Aqui está o poema que vos prometi de Alexandre O'Neill, O poema pouco original do medo.
O medo vai ter tudo
pernas
ambulâncias
e o luxo blindado
de alguns automóveis
Vai ter olhos onde ninguém os veja
mãozinhas cautelosas
enredos quase inocentes
ouvidos não só nas paredes
mas também no chão
no tecto
no murmúrio dos esgotos
e talvez até (cautela!)
ouvidos nos teus ouvidos
O medo vai ter tudo
fantasmas na ópera
sessões contínuas de espiritismo
milagres
cortejos
frases corajosas
meninas exemplares
seguras casas de penhor
maliciosas casas de passe
conferências várias
congressos muitos
óptimos empregos
poemas originais
e poemas como este
projetos altamente porcos
heróis
(o medo vai ter heróis!)
costureiras reais e irreais
operários
(assim assim)
escriturários
(muitos)
intelectuais
(o que se sabe)
a tua voz talvez
talvez a minha
com certeza a deles
Vai ter capitais
países
suspeitas como toda a gente
muitíssimos amigos
beijos
namorados esverdeados
amantes silenciosos
ardentes
e angustiados
Ah o medo vai ter tudo
tudo
(Penso no que o medo vai ter
e tenho medo
que é justamente
o que o medo quer)
*
O medo vai ter tudo
quase tudo
e cada um por seu caminho
havemos todos de chegar
quase todos a ratos
Sim
a ratos
Alexandre O'Neill in Abandono Viciado
Apenas no TEDxOporto ouvi um excerto deste poema pela primeira vez.

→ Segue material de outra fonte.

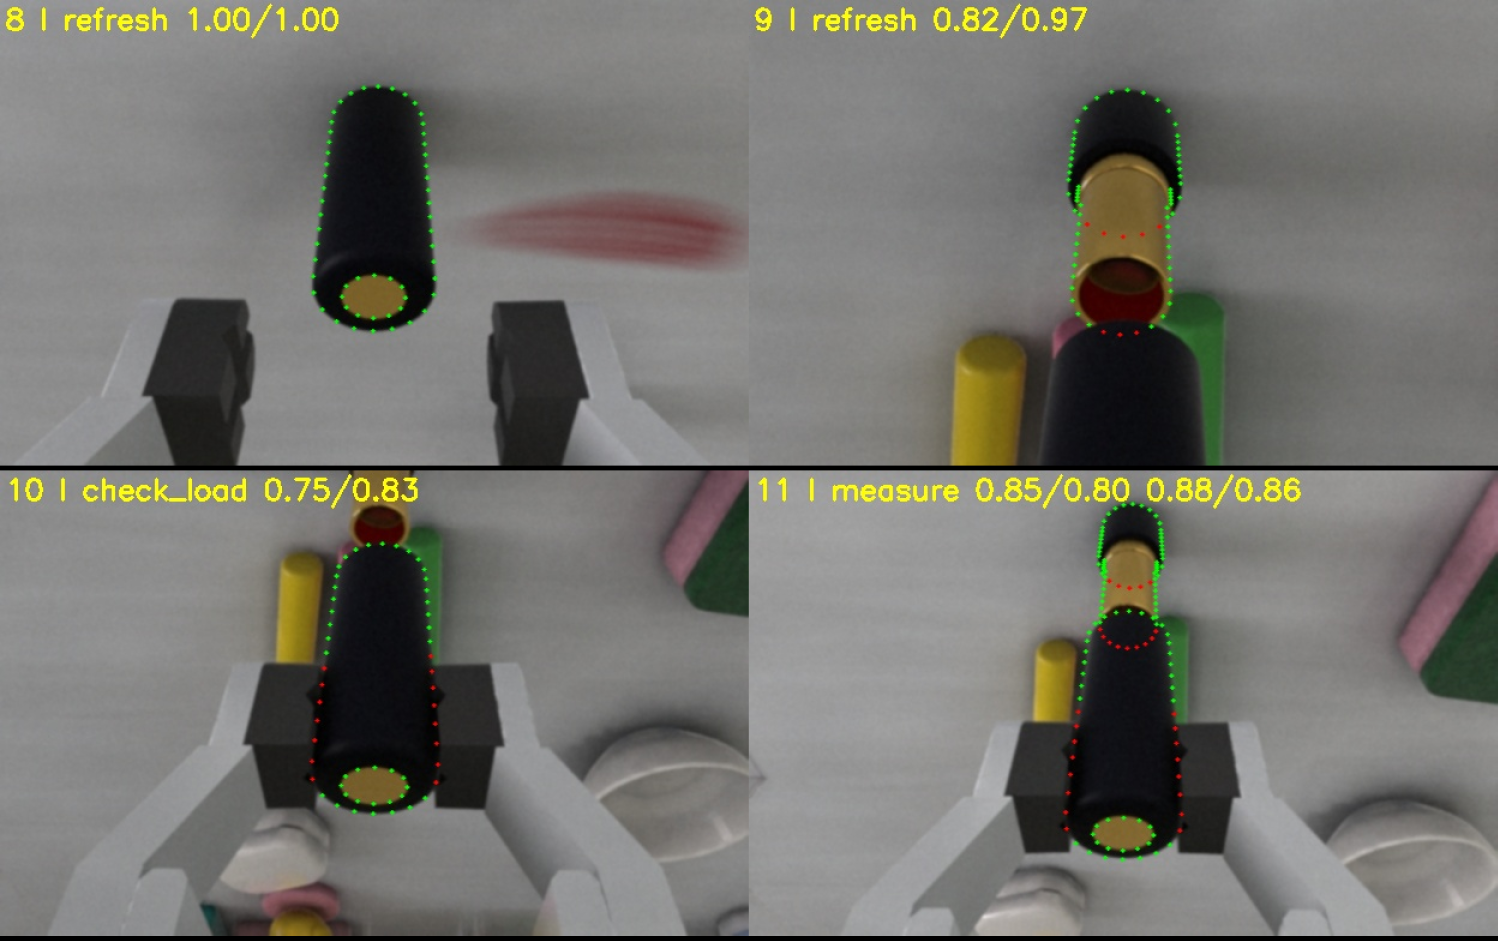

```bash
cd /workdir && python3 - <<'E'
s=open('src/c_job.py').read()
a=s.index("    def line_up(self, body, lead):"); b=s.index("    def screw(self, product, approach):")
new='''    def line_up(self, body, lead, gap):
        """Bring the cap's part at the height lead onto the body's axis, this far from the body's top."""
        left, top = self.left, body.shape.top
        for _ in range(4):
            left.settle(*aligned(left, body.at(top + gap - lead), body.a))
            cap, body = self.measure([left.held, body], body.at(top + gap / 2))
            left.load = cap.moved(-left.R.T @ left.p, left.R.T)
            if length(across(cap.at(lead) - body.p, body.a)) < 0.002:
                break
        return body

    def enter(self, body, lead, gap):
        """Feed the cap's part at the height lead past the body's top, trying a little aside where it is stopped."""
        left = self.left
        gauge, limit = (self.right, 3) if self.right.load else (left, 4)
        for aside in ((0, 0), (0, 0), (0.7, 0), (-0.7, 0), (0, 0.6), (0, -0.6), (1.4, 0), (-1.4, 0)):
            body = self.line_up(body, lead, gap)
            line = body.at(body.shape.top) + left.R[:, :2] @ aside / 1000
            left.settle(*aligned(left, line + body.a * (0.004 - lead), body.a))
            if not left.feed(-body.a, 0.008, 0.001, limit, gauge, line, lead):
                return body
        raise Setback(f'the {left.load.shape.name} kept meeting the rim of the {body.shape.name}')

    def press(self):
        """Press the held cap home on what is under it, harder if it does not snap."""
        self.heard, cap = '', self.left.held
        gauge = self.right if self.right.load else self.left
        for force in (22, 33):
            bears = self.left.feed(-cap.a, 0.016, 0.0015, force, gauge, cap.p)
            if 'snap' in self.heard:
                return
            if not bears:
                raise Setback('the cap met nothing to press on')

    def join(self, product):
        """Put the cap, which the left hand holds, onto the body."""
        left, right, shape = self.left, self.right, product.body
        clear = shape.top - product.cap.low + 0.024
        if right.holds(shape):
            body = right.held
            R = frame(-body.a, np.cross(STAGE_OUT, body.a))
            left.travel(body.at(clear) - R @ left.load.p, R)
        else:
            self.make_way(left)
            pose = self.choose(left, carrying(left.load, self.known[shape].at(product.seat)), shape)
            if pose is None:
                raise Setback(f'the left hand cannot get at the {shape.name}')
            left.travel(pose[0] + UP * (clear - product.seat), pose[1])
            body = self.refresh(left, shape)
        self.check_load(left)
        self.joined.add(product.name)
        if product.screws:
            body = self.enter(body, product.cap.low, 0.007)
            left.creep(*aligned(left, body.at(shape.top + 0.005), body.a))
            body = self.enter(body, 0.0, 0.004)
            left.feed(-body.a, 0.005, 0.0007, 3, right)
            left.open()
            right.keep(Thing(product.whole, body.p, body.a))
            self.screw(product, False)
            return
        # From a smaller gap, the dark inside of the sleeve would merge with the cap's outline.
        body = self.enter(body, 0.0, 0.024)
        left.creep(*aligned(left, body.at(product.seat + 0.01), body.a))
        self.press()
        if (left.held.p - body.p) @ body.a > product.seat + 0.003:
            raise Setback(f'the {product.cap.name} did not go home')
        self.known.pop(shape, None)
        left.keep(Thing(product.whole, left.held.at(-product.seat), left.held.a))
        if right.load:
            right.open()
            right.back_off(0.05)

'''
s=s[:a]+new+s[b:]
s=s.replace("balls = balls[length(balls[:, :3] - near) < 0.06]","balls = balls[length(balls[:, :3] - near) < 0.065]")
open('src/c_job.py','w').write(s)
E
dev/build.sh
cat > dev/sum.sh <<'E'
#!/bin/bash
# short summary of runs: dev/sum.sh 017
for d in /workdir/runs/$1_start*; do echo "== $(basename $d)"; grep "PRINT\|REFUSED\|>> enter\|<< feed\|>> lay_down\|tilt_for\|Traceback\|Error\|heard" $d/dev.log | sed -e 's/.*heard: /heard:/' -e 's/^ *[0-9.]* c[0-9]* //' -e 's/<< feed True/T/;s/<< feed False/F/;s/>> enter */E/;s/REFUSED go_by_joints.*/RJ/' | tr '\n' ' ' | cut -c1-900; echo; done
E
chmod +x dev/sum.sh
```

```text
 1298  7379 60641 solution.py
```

E ainda bem, pois cheguei a casa e quis lê-lo todo, de fio a pavio.
Devorá-lo, até.
Até me tocar na alma, que mo tocou sobejamente.
Julgo que todos nos identificamos com ele, de uma forma ou de outra.
Mais dramática ou menos dramática.
No contexto do terrorismo que tem assolado o mundo nestes últimos tempos ou, de forma mais pacata, apenas nos nossos "eus", nas nossas vidas e nas nossas imediações, todos já sentimos este medo voraz que vem e nos abocanha e nos engole e nos toma como seus.
O medo é rei e senhor.
Tem tudo.
É omnipotente e omnipresente.
Está lá, em todo o sítio e a toda a hora, de atalaia, na porta dos nossos muros.
Tem sentidos no sentido da nossa existência.
Vive e respira.
É autosuficiente.
É autosuficiente e manifesta-se nas nossas fragilidades mais acutilantes.
Afinal de contas, até os heróis têm medo, caramba!
É um crescendo que vem e que rouba e que leva e que arrebata, rato esse, que rouba, ri, rouba, rói e leva tudo e não nos deixa nada.